By Jurgen Fauth & Marcy Dermansky, About.com Guides to Independent Film since 1999

The 32nd Toronto Film Festival

Thursday September 6, 2007

  Diego Luna plays a Michael Jackson impersonator in
  Harmony Korine's Mister Lonely.

There are three more days of premieres at Venice before the illustrious Golden Lion prize is announced, but festival season is in mad swing already. Telluride just came to a close, boasting screenings of Todd Haynes' I'm Not There and Jason Reitman's enormously popular Juno. The New York Film Festival kicks off in less than three weeks, and in the interim, the 32nd Toronto International Film Festival shows a staggering 349 films from 55 countries. Arguably the fest to rule them all, Toronto opens today with the world premiere of native Canadian filmmaker Jeremy Podeswa's Fugitive Pieces.
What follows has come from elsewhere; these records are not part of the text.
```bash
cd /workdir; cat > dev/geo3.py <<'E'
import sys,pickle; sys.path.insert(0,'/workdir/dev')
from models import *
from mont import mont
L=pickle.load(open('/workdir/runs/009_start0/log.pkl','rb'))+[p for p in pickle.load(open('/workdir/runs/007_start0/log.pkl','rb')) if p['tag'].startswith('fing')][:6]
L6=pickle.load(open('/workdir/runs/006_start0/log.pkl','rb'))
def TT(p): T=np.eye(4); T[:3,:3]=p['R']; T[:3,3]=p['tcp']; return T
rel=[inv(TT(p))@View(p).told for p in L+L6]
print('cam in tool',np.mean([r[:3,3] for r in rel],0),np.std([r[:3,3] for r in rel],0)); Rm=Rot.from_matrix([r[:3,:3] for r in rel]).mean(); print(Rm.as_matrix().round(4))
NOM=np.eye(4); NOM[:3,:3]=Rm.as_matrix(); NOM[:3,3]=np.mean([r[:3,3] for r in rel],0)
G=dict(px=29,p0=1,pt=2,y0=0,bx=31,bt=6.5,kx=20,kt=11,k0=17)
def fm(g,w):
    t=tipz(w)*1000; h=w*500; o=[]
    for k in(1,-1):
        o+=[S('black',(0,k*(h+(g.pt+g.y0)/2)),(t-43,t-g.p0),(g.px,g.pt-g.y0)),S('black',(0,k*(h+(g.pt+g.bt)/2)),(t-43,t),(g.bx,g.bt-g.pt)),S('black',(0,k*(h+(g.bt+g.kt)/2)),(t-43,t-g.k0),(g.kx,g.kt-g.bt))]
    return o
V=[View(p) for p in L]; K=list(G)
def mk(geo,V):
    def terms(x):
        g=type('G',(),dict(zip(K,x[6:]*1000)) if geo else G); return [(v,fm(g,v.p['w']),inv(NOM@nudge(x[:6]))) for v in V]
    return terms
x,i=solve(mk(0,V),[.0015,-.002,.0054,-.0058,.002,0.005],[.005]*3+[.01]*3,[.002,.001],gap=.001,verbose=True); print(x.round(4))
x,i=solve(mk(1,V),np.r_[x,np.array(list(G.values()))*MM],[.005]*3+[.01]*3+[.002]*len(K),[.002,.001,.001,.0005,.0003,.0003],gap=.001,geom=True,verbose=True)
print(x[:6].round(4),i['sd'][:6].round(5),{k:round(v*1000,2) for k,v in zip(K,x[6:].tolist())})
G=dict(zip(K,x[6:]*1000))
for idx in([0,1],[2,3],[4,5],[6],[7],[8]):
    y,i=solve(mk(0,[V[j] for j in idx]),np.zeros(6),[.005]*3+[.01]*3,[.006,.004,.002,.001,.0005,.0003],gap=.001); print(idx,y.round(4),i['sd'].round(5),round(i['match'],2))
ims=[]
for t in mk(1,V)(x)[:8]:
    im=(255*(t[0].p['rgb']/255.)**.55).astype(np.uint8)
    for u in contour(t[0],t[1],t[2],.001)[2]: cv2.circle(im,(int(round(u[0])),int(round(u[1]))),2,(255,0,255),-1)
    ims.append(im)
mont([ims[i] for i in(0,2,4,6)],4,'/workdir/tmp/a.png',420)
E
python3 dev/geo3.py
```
Many of Hollywood's biggest fall dramas are screening. Jodie Foster returns, with a vengance, in Neil Jordan's The Brave One. Joaquin Phoenix also seeks personal justice in Terry George's Reservation Road. Another Oscar winner, Reese Witherspoon, plays a pregnant woman whose Egyptian-born husband is captured and tortured in Gavin Hood's Rendition. Cate Blanchett revisits her role as Queen Elizabeth I in Elizabeth: The Golden Age opposite Clive Owen. Perennial festival favorite George Clooney continues to make the rounds with Tony Gilroy's legal thriller Michael Clayton. Viggo Mortensen is certain to shock and awe as a tattooed Russian mobster in David Cronenberg's Eastern Promises, co-starring Naomi Watts.

The line-up also features a slew of literary adaptations. Highly anticipated films include debut director Sarah Gavron's adaption of Monica Ali's best-selling novel Brick Lane and Nothing Is Private by Alan Ball (noted creator of Six Feet Under), the story of a precocious Arab-American girl during the Gulf War, adapted from Alicia Erian's Towelhead. Francois Ozon's first English-language film is an adaptation of the Elizbeth Taylor's classic English novel Angel, starring Romola Garai. Sean Penn based his third movie as a director on Jon Krakauer's memoir Into The Wild. Fresh from a triumphant premiere at Venice, Joe Wright's adaptation of Ian McEwan's Atonement, starring Keira Knightley and James McAvoy, will screen again in Toronto. The Coen Brothers travel to dark places in No Country For Old Men, the hardy Cormac McCarthy adaptation which opened to enormous acclaim earlier this year at Cannes.

Other films by prominent filmmakers worth looking for include Carlos Saura's Fados, Amos Gitai's Disengagement, Manoel de Oliveira Christopher Columbus,China's Jiang Wen' The Sun Also Rises, Catherine Breillat's The Last Mistress, and films by two genuine independent American filmmakers, John Sayles' Honeydripper, and Mister Lonely, Harmony Korine's first film in eight years.